Hey Ryan, thanks for the color! Absolutely agree. It will be company-specific issues that emerge, a few bad actors will get hit, whole system will be fine. It helps that banks are enjoying nice margins still in their banking biz! Thx again
I posted it at Eli’s chart last week: “Just talked to a buddy of mine, he does private equity, non-traded. Some of the funds stop distributions and there is first “canary”, where fund NAV dropped almost 70% (given they do mostly offices) and they start hitting maturities later in the year and nobody want to refi. I talked to him back in March of last year and generally non-traded have 18 month of distributions on hands and maturities start later this year. And a lot of them will have to refi in 2025. It’s quite possible KRE got a head of itself and JP Diamond will just buy all those small banks for pennies on a dollar financed by US tax payers”
thx Den!
CLO? Seen a movie about it a while back… 🥸
So short $TSLA?
That CLO chart is interesting. I think what it relfects is the large number of PE funds that were chasing multi family in 2021 - buying 10-20 year old developments, pitching a 1-2 year value add strategy (re-do a bunch of apartments) and flip as cap rates continued to come down. Most were doing 3-5 year debt, floating (so they could flip more easily vs having penalties on fixed) and then doing 2-3 year int rate caps. I think a lot are either runing into maturities now, or as the first canary, their rate caps are running out and they are seeing big rate increases (beyond cash flow) and with cap rates backing up and limited buyers they can't sell. Some of these deals were being done with 75-80% leverage. There are buyers... but most waiting for what they anticipate being much better distressed levels in the next 12-18 months.
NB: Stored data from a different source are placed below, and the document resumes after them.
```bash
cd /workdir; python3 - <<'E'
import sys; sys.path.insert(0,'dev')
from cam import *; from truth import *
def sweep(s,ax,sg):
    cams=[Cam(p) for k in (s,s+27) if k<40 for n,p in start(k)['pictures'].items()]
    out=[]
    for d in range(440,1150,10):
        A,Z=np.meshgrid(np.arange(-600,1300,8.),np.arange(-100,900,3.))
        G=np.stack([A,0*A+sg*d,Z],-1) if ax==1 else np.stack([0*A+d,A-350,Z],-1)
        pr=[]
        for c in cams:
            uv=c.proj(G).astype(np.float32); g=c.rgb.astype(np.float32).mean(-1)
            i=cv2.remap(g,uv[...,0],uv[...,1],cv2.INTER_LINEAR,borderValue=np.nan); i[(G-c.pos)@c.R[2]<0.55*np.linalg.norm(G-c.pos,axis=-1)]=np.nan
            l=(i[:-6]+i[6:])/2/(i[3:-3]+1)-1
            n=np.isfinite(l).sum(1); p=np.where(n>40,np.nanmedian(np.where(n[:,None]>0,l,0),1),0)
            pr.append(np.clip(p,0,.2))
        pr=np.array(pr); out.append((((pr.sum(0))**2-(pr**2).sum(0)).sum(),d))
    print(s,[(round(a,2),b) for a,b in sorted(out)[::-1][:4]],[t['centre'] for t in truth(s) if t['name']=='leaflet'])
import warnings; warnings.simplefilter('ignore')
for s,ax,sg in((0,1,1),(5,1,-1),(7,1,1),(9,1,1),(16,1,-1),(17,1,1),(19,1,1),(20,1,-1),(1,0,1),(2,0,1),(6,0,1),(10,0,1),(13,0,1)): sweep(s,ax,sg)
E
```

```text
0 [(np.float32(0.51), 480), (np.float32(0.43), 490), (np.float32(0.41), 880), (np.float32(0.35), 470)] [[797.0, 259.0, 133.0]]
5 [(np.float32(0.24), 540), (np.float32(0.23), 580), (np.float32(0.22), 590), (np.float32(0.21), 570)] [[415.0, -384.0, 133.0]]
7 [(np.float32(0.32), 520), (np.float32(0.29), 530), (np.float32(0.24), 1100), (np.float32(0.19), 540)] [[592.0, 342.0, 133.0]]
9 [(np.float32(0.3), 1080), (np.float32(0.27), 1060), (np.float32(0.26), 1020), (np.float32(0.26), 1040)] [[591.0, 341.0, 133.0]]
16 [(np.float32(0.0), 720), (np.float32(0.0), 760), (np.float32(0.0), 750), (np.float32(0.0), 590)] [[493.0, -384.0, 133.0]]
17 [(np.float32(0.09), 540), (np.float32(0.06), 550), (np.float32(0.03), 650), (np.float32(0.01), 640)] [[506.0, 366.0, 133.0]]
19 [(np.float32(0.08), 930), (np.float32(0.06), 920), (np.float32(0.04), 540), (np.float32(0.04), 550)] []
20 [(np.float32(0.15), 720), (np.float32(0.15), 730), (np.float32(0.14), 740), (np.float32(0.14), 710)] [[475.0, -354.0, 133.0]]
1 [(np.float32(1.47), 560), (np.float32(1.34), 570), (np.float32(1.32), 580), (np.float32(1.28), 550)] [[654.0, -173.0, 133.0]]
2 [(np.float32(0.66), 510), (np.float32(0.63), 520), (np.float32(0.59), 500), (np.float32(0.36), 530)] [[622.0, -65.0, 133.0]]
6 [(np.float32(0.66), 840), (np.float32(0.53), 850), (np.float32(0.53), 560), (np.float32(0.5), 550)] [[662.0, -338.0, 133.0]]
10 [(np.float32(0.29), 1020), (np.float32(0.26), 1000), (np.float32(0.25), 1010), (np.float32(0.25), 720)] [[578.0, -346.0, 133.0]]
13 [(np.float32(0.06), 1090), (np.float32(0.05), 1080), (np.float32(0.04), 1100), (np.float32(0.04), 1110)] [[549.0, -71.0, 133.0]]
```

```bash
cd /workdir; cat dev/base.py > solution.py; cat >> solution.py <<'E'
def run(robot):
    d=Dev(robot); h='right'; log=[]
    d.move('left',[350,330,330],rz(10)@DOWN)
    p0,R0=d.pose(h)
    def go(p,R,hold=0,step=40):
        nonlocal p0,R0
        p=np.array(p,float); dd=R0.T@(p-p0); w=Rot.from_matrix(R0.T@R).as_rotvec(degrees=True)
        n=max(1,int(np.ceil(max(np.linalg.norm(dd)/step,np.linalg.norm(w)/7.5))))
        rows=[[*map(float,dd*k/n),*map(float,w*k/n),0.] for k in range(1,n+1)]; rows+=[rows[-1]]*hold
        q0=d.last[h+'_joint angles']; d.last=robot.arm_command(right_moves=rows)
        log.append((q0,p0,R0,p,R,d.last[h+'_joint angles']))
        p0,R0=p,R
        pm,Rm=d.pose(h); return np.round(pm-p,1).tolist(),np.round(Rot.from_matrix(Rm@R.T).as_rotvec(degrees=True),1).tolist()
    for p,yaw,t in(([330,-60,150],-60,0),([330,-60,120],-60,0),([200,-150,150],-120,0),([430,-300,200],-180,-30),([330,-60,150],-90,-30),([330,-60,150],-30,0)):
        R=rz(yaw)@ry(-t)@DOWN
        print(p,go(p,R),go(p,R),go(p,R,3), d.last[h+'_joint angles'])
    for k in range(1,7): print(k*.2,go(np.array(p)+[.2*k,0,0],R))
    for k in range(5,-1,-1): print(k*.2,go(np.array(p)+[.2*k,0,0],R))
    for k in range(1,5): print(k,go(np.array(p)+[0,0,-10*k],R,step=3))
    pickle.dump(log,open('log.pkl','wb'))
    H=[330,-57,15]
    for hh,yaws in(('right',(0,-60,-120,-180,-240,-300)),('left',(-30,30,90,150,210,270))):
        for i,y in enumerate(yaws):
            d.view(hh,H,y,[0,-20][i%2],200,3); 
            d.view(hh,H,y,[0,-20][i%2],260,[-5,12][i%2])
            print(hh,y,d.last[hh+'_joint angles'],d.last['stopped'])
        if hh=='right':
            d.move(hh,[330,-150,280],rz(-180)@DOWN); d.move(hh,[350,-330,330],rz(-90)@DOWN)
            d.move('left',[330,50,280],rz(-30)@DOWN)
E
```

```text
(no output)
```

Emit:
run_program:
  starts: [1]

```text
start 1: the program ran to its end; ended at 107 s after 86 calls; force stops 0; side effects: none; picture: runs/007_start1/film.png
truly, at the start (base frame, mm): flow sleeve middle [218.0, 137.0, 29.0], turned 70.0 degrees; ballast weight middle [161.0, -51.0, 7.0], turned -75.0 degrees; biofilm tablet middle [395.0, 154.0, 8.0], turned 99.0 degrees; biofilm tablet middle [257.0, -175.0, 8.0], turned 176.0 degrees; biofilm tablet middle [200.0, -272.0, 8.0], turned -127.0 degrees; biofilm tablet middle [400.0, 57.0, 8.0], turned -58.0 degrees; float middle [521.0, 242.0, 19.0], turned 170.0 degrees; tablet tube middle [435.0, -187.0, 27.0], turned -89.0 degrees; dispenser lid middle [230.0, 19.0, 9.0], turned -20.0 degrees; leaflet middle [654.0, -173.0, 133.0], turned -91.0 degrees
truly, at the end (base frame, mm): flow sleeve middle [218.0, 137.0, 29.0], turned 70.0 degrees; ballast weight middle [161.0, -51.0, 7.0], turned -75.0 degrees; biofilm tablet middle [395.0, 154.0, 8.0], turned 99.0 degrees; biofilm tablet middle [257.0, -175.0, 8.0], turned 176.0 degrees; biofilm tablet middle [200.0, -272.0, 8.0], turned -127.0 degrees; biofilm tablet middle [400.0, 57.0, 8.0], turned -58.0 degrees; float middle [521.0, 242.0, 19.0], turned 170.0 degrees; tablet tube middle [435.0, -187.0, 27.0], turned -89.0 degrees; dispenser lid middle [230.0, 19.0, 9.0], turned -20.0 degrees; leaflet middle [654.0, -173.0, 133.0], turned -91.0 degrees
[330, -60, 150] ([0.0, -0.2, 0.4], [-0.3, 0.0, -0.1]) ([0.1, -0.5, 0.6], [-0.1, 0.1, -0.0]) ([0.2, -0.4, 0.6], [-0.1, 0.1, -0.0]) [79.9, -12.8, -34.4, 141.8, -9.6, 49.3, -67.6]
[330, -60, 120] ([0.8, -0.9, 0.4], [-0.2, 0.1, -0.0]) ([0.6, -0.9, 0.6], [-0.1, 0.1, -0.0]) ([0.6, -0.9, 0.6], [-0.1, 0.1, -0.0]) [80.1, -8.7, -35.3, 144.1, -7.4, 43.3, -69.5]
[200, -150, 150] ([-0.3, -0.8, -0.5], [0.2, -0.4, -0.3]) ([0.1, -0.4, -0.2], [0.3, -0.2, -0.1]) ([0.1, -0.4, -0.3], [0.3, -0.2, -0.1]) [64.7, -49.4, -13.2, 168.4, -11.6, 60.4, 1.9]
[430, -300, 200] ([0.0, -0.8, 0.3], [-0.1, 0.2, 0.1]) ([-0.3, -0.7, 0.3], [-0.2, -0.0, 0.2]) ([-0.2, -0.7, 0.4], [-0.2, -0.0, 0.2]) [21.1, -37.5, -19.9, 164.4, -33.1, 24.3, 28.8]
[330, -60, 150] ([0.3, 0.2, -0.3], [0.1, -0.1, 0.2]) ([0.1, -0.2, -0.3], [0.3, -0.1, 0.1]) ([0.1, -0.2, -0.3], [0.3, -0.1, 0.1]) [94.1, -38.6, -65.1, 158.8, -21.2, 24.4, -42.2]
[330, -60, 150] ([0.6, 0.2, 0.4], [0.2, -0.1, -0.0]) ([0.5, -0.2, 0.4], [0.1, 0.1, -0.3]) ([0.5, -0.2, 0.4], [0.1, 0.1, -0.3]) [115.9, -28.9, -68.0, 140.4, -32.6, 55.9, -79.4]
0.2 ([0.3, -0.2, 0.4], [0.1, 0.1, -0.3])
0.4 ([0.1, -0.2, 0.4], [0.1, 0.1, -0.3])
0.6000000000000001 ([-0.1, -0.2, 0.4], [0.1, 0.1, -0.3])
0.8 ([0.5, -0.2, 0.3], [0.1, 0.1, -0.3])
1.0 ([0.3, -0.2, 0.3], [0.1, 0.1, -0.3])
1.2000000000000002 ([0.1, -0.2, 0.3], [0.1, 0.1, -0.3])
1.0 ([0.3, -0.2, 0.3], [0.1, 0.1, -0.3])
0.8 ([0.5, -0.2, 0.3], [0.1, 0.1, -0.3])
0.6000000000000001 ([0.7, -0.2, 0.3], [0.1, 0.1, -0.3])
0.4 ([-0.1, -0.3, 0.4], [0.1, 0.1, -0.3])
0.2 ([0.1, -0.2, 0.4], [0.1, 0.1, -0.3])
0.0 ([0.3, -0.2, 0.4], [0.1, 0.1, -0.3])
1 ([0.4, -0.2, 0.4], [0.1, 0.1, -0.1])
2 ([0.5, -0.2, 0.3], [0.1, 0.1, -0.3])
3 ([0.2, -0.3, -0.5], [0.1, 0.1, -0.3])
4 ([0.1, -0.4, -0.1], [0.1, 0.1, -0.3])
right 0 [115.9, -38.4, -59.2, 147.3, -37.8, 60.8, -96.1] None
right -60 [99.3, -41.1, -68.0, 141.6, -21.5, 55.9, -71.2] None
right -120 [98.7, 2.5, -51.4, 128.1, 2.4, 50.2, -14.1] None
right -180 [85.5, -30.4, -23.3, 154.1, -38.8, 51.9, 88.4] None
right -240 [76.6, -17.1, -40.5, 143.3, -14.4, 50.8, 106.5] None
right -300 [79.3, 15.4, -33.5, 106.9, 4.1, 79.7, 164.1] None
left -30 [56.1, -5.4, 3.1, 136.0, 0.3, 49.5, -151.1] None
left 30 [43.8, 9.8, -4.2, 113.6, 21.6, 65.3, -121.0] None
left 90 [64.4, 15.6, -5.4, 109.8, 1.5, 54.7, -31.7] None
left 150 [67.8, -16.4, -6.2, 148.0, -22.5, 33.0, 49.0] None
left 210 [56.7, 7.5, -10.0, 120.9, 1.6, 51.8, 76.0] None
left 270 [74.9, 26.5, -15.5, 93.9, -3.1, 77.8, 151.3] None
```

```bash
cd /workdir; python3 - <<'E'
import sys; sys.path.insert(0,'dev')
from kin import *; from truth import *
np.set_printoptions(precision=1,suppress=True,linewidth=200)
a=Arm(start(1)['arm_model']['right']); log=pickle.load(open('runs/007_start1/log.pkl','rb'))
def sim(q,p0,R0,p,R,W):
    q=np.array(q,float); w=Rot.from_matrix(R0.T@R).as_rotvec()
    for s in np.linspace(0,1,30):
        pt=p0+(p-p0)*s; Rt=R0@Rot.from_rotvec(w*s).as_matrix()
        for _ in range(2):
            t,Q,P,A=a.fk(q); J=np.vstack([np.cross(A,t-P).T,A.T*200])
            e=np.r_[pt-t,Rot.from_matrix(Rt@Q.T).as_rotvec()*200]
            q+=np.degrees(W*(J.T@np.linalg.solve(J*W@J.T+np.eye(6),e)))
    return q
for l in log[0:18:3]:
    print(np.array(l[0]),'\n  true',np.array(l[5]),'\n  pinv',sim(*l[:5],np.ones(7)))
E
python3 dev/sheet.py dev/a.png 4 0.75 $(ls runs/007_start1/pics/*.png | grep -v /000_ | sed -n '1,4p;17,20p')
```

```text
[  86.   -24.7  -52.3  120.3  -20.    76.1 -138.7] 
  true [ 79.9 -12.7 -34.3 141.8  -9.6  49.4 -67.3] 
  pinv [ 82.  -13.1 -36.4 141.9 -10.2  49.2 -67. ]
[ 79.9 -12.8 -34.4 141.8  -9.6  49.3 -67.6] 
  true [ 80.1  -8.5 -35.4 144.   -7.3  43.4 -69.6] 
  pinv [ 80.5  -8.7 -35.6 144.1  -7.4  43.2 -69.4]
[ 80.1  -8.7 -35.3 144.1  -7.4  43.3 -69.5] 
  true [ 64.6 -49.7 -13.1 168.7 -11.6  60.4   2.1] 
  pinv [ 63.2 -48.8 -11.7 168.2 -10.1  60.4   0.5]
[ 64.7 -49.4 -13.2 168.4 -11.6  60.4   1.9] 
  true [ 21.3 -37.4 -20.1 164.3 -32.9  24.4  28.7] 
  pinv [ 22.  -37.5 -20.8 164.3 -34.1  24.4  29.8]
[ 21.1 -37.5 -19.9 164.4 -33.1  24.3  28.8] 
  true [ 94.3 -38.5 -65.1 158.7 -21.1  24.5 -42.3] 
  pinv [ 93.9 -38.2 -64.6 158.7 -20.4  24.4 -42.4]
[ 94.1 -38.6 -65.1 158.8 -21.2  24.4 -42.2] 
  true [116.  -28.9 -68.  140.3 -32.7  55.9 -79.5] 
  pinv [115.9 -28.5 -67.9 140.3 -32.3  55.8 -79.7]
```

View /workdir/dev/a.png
thx Jeremy! That's why probably most regional banks will be ok as they have waiting power vs some of these CLOs will be toast first I think!
For sure I think the CLO's are first.... but hard to tell at this stage just how much of this crap is sitting on regional bank balance sheets. I am sure there will be a lot of extend and pretend going on. The other area for distress I think is going to be the BDC space - lending standards and risk management very different to the banks and of course a focus on borrowers that couldn't access funding via more traditional routes.
Covid 19 killed American CRE.
Don't anyone try to tell me you saw that coming.
Great post!
Intersteing. Arbor has been my one short. Glad to see I am in good company.